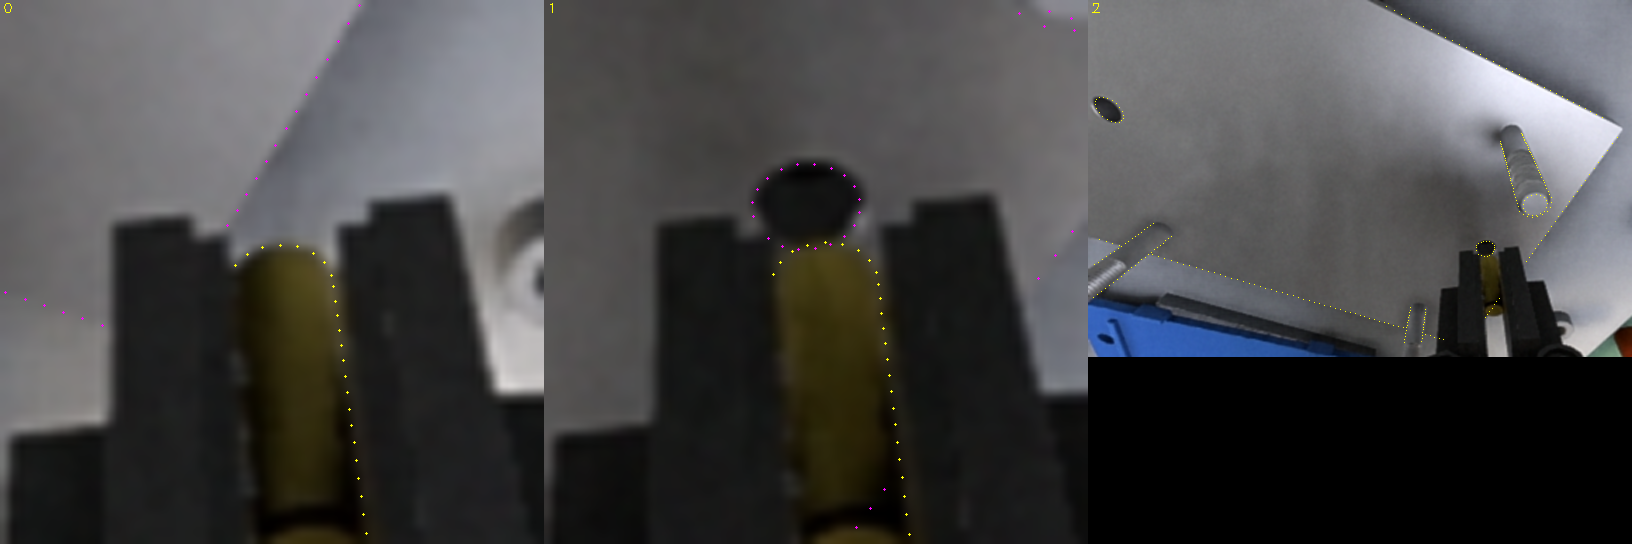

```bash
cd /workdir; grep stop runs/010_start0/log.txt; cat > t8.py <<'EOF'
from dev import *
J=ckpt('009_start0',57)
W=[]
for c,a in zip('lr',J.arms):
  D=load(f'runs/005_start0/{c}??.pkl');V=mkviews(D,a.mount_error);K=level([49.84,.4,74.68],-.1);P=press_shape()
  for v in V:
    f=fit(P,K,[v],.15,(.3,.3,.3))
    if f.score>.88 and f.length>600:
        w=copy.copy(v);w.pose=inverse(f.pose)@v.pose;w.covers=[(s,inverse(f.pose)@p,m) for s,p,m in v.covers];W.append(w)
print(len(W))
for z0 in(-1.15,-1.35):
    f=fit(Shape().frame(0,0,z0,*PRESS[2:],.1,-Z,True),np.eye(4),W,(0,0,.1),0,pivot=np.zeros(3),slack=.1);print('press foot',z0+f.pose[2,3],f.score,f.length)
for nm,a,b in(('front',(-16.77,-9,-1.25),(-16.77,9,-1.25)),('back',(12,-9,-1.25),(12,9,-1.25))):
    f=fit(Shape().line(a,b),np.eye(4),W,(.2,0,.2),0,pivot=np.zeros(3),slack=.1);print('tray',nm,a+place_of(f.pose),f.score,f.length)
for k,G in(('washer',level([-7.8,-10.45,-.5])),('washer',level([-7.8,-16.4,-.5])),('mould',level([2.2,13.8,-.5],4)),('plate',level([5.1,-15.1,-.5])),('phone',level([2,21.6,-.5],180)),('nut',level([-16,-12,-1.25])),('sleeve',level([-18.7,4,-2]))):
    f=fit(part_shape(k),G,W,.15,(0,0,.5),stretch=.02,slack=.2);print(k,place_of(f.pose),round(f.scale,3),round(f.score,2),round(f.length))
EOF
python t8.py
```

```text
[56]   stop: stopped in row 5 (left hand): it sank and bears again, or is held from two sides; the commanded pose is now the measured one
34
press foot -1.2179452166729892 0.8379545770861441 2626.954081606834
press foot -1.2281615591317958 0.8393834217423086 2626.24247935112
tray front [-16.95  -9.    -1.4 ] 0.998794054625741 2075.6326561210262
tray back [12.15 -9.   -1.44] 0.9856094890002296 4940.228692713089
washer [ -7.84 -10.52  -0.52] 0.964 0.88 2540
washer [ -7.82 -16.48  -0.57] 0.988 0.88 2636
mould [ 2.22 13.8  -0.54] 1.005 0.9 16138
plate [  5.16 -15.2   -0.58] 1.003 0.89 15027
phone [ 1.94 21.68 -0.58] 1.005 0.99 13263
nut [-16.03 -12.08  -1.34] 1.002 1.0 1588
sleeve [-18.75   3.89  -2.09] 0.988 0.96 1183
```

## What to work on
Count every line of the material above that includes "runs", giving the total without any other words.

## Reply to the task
2